We had the evidence of Sir Nevil Macready, Sir Leonard Dunning, and chief constables and social workers, and the Committee unanimously reported that in thickly populated areas, where offences against the law relating to women and children are not infrequent, there was not only scope, but urgent need, for the employment of women police, and they also said that the women should be specially qualified, highly trained and well paid.

(5) Editorial, Time and Tide (17th October, 1922)

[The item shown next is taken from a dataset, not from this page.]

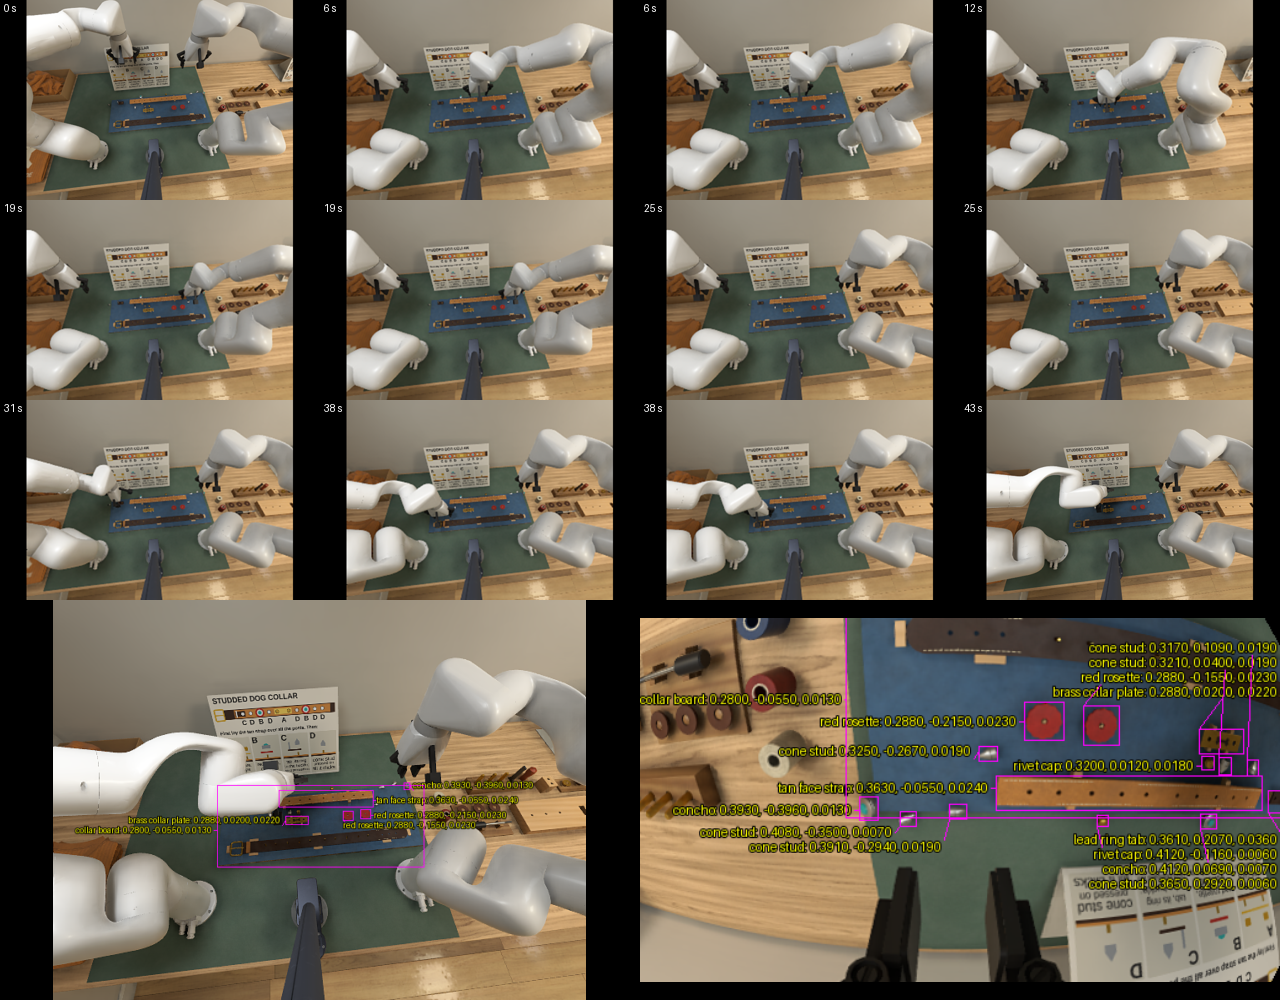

It is true that we have been most singularly fortunate in our first two women members. They have set a standard to which few could hope to attain. Nevertheless, even though we can scarcely hope that many future women M.P.'s will achieve so conspicuous a success as have the first two it is undoubtedly most desirable to add to their number. In the last Parliament Lady Astor and Mrs. Wintringham were doing the work often ordinary people. No human being can be expected to keep going indefinitely at such a pressure. We publish today the first of a series of three articles dealing in some detail with the chances of the prospective women candidates who have been adopted up to the present. It seems clear from a close scrutiny of the list of seats placed at their disposals that none of the Parties have been prepared to pay much more than lip service to the proposition that it is desirable to have women in Parliament. The Independent Liberals head the list so far as numbers are concerned, but even the Independent Liberals do not so far appear to have given their women candidates any safe seats. Perhaps, however, there was some excuse for the 'Wee Frees,' seeing that they had not many safe seats to give.

Few people who have closely followed the course of events in the last Parliament will be found to deny that there is need in the next for a greater representation of women. And this not only on the general grounds that it is desirable to have national political problems fully envisaged from every possible angle, but also and at the present time particularly because there are still today a certain number of subjects the importance of which tends to be underrated by many of the men in Parliament but is adequately appreciated by women. The value of Lady Astor and Mrs. Wintringham has lain not only in their contributions upon general political questions but also in the steady hard work they have put in over such matters as the Criminal Law Amendment Bill (whose passage was largely due to their efforts), the Equal Guardianship of Infants Bill, the Women Police question (that any Women Police at all have been retained in the London area is due almost entirely to them), and other matters of the kind. It has lain also in the fact that they could be trusted to understand the point of view of the professional and working woman.

(6) Nancy Astor, speech during the General Strike in 1926.

We found such kindness and courage, and no bitterness among the miners and their wives. We returned with a longing to help, not only with milk and food, but in bringing about some method of settling disputes by some other way than war - for industrial disputes are war, in which the women and children suffer first and most. It all seems so useless and hopeless - here in this country, where all sections of the community seem to have the same virtues and the same faults. They certainly have the same sporting instincts, for they all asked for the winner of the Derby, and got a lecture on the evils of betting for their pains!